Ocado share price bonus

Around two-fifths of shareholders at British online grocery delivery company Ocado have voted against the executive bonus plan to give CEO Tim Steiner a £100m payout over the next five years.

A recent shareholder vote saw just over 29% reject the company’s previously devised remuneration policy.

Ocado’s remuneration committee sought approval for a three-year extension to the bonus scheme and despite a significant faction of rebel shareholders, the plan was ultimately approved.

The contested executive bonus scheme approval comes as the Ocado share price has plummeted by 46% since the start of the year as the pandemic boom for online grocers continues to unwind.

The online delivery surge of the pandemic, despite benefiting Ocado, also saw the rise of rapid grocery delivery companies like Gorillas and Getir, which directly compete with Ocado.

The head of Ocado Retail – a joint venture of M&S Group and Ocado Group – previously expressed scepticism over rapid delivery.

Ocado fails to hit share price target

The bonus scheme, which was initially announced in 2019, is linked to the performance of company stock. However, Ocado failed to hit the share price target that would trigger Steiner’s £20m payout.

While a significant proportion tried to block the extension amid stock concerns, the scheme has now been extended by an additional five years to 2027.

The recent pay proposal came under criticism from Ocado’s leading shareholder, Royal London Asset Management (RLAM).

A spokesperson for RLAM described the group’s concern, saying the bonus plan was an “example of how poorly designed incentive plans” could “lead to excessive awards for management”.

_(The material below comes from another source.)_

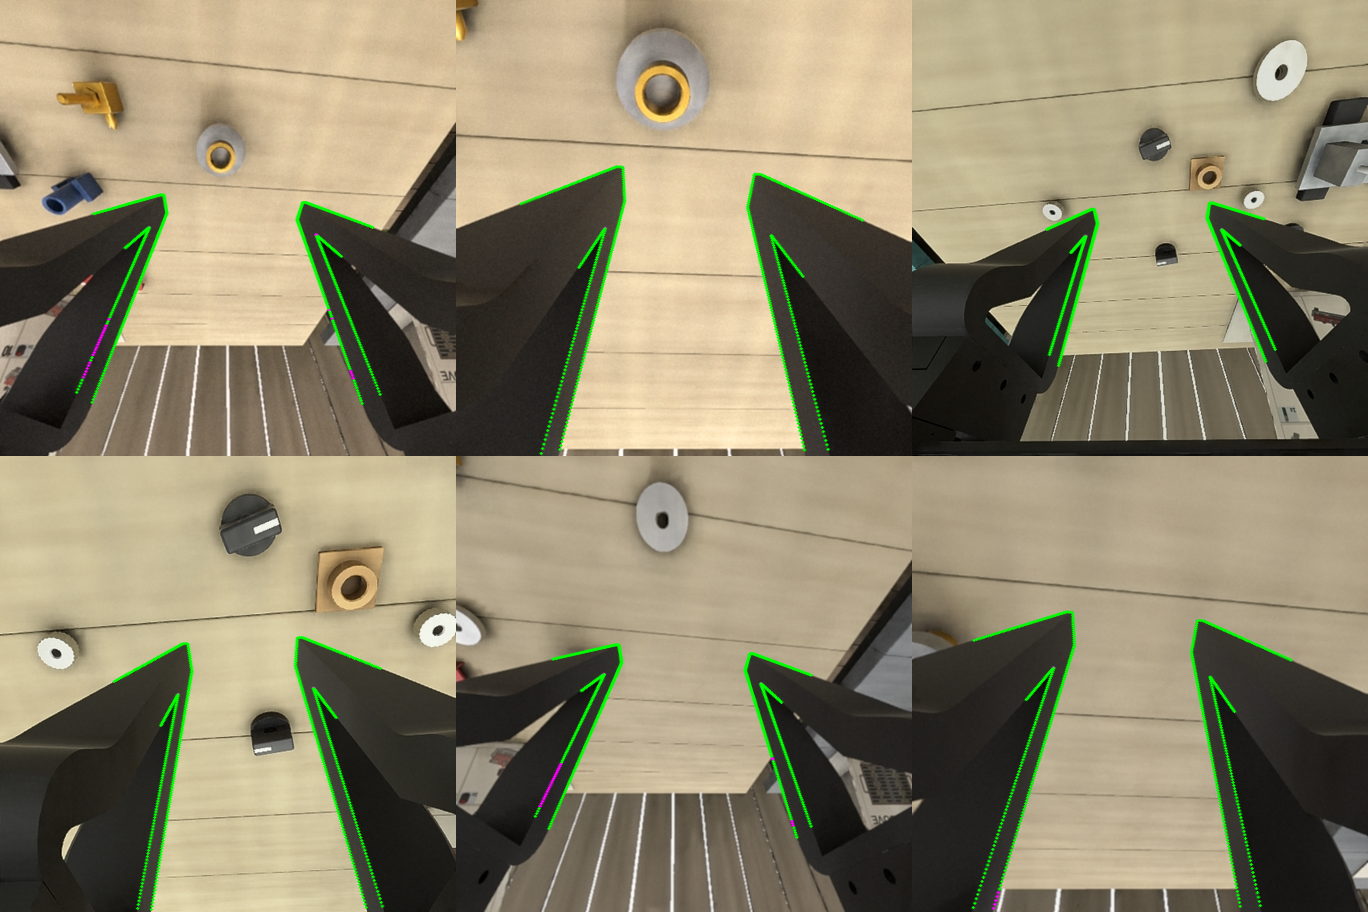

Ocado released a statement following the approval, saying: “Many of our largest shareholders understood the strategic rationale for continuing to operate a non-standard, leveraged long-term incentive plan at Ocado and indicated their support for our proposals to extend the scheme beyond its original five-year term.”

The statement went on to say that “challenges associated with recruiting internationally and competing for talent within the technology sector”.